Not all Oberfelder’s dancers are technically expert, but they have endearing verve and daring. They hurl themselves into the steps as if the walls and floor were foam rubber and they couldn’t conceive that someone’s arms wouldn’t always be there to catch them.

** Hetty King is one of those special performers. No matter who the choreographer or how banal the activity, she dances as if every movement were a thought emanating from her and in turn feeding her. She first appears in her Waltz, eyes heavy-lidded, arms folded, torso rising from an iridescent foam of a gown by Naoka Nagata. When she lifts her skirt to examine a leg or licks one hand to a wash of sour-sweet music by Jon Gibson, she embodies her own artistic statement: “The body contains my hunting ground. . . . I excavate memories.” Whatever she shows us is interesting: the way she slaps herself or limps across the floor, the way she looks framed against a window of light (design by Jane Cox), the way her long black hair comes down when she spins.

King makes only a few links between what she describes in the program as “three dreams, three portraits.” Amy Baker performs the second section of Waltz on and around Larry Hahn’s wooden construction.

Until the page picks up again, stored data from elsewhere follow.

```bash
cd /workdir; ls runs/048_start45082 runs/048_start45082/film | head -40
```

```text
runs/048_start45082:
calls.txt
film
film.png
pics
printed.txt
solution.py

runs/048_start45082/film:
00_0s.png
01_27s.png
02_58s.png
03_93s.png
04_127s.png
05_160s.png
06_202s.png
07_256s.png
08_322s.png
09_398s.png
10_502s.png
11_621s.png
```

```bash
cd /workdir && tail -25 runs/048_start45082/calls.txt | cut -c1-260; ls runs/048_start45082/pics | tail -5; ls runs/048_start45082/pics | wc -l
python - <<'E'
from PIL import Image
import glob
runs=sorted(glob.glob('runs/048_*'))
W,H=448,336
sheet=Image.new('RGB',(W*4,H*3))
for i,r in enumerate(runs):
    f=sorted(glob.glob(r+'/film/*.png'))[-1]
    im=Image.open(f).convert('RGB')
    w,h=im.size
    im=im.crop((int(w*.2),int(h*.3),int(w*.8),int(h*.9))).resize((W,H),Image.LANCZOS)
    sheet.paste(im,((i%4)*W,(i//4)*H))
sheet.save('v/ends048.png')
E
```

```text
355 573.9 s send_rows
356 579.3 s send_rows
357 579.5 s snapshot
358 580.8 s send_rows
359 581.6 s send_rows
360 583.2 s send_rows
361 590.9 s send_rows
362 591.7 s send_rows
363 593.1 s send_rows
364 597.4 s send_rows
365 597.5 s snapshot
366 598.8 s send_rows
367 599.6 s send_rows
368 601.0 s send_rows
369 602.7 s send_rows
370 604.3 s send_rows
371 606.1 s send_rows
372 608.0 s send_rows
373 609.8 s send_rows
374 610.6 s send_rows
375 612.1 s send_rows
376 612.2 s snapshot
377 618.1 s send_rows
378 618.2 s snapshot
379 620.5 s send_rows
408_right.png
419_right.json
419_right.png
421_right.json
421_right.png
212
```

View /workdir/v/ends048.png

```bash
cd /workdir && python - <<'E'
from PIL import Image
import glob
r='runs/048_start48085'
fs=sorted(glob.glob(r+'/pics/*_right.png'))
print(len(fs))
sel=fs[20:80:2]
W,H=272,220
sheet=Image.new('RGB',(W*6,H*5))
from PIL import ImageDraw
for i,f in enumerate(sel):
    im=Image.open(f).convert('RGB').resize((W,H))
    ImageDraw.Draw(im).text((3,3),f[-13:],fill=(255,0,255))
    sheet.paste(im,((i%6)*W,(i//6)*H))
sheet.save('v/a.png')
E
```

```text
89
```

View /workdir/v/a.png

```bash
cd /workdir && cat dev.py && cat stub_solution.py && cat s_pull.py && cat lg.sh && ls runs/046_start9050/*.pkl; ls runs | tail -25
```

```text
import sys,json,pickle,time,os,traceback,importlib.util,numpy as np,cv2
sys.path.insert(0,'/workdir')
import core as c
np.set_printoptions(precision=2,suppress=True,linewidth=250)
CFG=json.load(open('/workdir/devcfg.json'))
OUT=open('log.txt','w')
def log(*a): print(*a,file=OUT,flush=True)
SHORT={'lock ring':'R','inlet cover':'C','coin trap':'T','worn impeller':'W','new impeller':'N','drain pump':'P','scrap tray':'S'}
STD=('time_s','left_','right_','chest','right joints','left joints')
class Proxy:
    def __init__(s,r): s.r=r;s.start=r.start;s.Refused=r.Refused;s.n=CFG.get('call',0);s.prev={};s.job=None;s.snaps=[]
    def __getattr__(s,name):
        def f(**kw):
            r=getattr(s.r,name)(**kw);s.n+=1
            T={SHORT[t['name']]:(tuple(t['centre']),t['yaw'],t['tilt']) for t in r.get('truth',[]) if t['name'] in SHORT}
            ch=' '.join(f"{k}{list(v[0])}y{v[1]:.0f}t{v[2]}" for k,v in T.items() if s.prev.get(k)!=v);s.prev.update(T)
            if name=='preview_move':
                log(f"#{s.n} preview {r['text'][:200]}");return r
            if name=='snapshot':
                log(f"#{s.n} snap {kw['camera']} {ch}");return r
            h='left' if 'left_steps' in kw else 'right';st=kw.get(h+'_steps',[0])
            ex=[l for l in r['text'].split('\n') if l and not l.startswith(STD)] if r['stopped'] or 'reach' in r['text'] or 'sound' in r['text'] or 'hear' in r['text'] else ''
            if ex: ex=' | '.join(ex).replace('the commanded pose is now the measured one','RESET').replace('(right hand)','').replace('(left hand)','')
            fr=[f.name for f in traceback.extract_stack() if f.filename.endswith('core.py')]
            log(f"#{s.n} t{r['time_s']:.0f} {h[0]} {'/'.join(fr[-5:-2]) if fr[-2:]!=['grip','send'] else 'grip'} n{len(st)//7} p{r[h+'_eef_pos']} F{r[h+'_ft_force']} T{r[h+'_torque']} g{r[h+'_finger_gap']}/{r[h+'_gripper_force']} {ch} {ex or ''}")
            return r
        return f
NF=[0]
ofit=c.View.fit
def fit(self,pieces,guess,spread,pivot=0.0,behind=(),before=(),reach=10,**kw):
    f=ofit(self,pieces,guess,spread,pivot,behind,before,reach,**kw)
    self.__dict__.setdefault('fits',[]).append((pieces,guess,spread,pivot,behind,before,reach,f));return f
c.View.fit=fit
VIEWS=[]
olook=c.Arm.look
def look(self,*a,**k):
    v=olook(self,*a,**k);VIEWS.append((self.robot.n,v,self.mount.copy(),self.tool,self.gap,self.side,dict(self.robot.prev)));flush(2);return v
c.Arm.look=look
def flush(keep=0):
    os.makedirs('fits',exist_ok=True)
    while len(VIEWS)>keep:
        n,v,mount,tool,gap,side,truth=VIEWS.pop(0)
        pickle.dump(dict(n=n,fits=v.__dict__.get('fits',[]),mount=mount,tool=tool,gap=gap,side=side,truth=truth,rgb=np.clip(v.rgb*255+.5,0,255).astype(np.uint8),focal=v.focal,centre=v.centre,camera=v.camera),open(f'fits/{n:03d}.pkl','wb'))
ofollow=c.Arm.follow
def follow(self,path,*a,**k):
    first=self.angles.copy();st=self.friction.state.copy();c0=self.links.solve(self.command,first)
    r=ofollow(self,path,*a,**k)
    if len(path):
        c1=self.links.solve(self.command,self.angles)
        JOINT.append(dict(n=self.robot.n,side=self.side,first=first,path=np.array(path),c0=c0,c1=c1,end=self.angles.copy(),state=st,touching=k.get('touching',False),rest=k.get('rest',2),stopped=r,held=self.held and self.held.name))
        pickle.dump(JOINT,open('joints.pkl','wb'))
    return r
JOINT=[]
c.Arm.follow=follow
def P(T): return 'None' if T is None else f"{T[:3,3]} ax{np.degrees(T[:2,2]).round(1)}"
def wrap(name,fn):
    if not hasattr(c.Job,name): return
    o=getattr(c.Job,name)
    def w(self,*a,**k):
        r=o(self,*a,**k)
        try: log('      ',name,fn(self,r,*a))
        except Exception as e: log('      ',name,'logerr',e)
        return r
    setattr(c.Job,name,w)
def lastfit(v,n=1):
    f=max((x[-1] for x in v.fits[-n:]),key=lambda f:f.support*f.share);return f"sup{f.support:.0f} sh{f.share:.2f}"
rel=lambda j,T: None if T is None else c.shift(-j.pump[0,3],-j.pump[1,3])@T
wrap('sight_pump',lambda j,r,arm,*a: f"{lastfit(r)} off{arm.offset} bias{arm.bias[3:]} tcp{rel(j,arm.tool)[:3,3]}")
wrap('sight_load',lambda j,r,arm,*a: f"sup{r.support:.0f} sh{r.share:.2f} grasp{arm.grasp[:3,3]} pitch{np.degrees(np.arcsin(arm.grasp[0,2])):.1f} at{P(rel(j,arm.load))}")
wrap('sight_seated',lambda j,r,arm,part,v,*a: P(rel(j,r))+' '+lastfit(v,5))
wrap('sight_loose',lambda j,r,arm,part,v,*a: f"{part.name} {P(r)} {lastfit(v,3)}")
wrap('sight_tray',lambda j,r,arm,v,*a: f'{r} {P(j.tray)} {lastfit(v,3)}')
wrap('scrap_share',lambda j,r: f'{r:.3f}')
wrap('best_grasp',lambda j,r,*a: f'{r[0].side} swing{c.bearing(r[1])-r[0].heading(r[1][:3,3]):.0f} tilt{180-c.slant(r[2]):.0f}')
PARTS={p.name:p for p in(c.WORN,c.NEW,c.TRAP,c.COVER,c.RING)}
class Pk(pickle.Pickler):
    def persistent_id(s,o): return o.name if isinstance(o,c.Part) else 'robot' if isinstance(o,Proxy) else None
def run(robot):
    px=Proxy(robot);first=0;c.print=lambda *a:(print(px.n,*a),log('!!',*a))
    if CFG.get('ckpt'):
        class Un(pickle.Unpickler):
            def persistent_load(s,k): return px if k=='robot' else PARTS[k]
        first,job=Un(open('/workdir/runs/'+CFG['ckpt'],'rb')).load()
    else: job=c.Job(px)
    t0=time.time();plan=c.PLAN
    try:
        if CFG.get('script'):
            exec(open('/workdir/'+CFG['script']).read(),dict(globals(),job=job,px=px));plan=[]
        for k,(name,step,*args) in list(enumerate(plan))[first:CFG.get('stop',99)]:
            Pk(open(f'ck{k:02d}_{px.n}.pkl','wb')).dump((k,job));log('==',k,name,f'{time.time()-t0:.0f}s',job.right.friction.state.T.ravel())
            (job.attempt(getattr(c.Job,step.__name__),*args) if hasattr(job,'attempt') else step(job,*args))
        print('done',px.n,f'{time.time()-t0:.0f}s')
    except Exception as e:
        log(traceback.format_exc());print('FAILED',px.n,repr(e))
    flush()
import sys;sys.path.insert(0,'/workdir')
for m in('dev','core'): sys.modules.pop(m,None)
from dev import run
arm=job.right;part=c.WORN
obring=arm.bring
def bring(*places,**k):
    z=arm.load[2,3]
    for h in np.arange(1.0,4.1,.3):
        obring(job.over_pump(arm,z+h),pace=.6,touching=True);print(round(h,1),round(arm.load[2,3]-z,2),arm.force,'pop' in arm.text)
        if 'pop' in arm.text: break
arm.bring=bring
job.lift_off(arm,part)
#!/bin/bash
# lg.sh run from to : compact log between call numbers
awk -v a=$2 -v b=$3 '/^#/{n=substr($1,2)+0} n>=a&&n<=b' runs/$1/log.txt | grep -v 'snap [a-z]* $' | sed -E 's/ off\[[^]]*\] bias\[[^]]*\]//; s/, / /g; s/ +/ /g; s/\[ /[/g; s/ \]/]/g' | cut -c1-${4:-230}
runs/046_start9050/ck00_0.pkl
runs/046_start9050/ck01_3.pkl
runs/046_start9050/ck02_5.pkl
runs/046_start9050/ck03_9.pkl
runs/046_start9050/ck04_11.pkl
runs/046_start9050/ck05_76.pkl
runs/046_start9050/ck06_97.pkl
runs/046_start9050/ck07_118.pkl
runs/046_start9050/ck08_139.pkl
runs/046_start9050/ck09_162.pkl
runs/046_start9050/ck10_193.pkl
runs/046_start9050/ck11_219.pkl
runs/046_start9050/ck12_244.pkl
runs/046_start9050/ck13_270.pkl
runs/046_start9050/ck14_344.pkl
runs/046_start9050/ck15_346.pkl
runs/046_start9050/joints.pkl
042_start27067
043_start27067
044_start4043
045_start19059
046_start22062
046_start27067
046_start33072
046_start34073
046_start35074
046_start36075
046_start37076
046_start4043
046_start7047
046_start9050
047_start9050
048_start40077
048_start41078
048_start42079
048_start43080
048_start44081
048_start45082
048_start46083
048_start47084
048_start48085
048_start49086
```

It’s reminiscent in form and function of the structures Isamu Noguchi used to design for Martha Graham, except that real branches emerge from it. Although Baker enters pulling it, and it’s both portable and collapsible, it’s still more domain than set—a place to roll in, a place for holy experiences and exhibitions. Yet her movements (a few of them echoing King’s) seem desultory, as if she weren’t sure of her purpose.

David Figueroa’s presentation is the most blatant. He’s intermittently in our face, welcoming us effusively, checking our responses. But he’s also involved in a violent dream of a detective story. He starts when a dog barks, shadows his face with a fedora, tries to climb the wall. We assume a murder. He lies on the floor in a pose earlier taken by Baker and chalks his own outline as sirens howl. Seconds later, King lies down in the shape he’s drawn. The second episode still seems unmoored, but the intersections that accumulate toward the end are tantalizing, making me reevaluate what I’ve seen previously and wish for more links—not to clarify a mystery but to enrich it.